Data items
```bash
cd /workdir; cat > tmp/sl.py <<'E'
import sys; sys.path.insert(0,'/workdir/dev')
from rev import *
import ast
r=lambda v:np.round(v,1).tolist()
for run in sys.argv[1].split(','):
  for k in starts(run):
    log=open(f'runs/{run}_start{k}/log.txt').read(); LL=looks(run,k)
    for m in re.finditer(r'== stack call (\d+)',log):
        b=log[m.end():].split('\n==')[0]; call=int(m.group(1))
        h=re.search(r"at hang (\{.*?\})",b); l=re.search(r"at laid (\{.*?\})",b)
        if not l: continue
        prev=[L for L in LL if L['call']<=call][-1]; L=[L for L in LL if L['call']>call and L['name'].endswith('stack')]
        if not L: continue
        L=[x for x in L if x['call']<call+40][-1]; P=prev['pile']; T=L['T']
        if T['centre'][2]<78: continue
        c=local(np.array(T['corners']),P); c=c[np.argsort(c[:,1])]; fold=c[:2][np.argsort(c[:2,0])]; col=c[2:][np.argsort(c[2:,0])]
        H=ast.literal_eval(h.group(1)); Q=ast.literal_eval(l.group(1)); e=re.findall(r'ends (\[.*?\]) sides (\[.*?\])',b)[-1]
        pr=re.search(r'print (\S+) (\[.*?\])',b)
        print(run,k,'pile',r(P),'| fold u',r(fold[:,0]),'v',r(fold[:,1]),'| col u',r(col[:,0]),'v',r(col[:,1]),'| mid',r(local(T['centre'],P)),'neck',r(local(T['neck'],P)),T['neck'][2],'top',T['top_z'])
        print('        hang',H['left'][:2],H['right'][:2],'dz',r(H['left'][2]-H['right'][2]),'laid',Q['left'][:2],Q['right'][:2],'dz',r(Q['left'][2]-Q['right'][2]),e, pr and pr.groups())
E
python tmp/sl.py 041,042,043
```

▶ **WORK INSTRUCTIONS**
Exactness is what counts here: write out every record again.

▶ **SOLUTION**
```bash
cd /workdir; cat > tmp/sl.py <<'E'
import sys; sys.path.insert(0,'/workdir/dev')
from rev import *
import ast
r=lambda v:np.round(v,1).tolist()
for run in sys.argv[1].split(','):
  for k in starts(run):
    log=open(f'runs/{run}_start{k}/log.txt').read(); LL=looks(run,k)
    for m in re.finditer(r'== stack call (\d+)',log):
        b=log[m.end():].split('\n==')[0]; call=int(m.group(1))
        h=re.search(r"at hang (\{.*?\})",b); l=re.search(r"at laid (\{.*?\})",b)
        if not l: continue
        prev=[L for L in LL if L['call']<=call][-1]; L=[L for L in LL if L['call']>call and L['name'].endswith('stack')]
        if not L: continue
        L=[x for x in L if x['call']<call+40][-1]; P=prev['pile']; T=L['T']
        if T['centre'][2]<78: continue
        c=local(np.array(T['corners']),P); c=c[np.argsort(c[:,1])]; fold=c[:2][np.argsort(c[:2,0])]; col=c[2:][np.argsort(c[2:,0])]
        H=ast.literal_eval(h.group(1)); Q=ast.literal_eval(l.group(1)); e=re.findall(r'ends (\[.*?\]) sides (\[.*?\])',b)[-1]
        pr=re.search(r'print (\S+) (\[.*?\])',b)
        print(run,k,'pile',r(P),'| fold u',r(fold[:,0]),'v',r(fold[:,1]),'| col u',r(col[:,0]),'v',r(col[:,1]),'| mid',r(local(T['centre'],P)),'neck',r(local(T['neck'],P)),T['neck'][2],'top',T['top_z'])
        print('        hang',H['left'][:2],H['right'][:2],'dz',r(H['left'][2]-H['right'][2]),'laid',Q['left'][:2],Q['right'][:2],'dz',r(Q['left'][2]-Q['right'][2]),e, pr and pr.groups())
E
python tmp/sl.py 041,042,043
```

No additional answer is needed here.